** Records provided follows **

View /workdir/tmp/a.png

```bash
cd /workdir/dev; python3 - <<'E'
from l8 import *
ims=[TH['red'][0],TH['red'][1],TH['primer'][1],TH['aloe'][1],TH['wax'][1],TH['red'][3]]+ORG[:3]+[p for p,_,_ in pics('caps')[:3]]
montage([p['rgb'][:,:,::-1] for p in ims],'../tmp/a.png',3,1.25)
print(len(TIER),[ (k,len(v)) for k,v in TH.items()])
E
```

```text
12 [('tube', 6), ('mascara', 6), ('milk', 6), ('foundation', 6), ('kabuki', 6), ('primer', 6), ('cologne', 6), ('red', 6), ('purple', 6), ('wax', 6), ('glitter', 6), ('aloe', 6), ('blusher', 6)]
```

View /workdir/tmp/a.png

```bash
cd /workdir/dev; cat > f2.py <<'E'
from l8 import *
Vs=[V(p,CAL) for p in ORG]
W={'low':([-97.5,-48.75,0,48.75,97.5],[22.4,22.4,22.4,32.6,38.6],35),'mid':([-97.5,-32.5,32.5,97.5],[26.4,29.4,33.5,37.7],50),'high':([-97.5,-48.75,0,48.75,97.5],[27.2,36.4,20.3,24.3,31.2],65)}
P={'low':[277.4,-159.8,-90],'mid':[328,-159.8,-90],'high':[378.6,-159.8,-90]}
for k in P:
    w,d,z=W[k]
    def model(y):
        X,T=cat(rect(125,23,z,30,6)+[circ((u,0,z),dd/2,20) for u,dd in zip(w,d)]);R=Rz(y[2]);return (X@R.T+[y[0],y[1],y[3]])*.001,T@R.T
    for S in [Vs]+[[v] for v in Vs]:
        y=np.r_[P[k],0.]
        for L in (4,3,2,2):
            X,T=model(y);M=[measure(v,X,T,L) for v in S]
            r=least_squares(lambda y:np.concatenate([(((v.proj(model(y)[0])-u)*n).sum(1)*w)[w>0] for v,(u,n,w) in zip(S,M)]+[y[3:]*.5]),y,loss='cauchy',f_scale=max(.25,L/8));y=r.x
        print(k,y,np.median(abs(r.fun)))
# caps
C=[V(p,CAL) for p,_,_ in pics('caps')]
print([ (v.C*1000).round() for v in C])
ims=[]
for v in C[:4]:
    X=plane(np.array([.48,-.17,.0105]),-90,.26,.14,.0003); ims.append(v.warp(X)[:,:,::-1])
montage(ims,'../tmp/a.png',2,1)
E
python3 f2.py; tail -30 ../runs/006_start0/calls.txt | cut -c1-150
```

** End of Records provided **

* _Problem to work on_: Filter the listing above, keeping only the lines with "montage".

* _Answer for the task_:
montage([p['rgb'][:,:,::-1] for p in ims],'../tmp/a.png',3,1.25)
montage(ims,'../tmp/a.png',2,1)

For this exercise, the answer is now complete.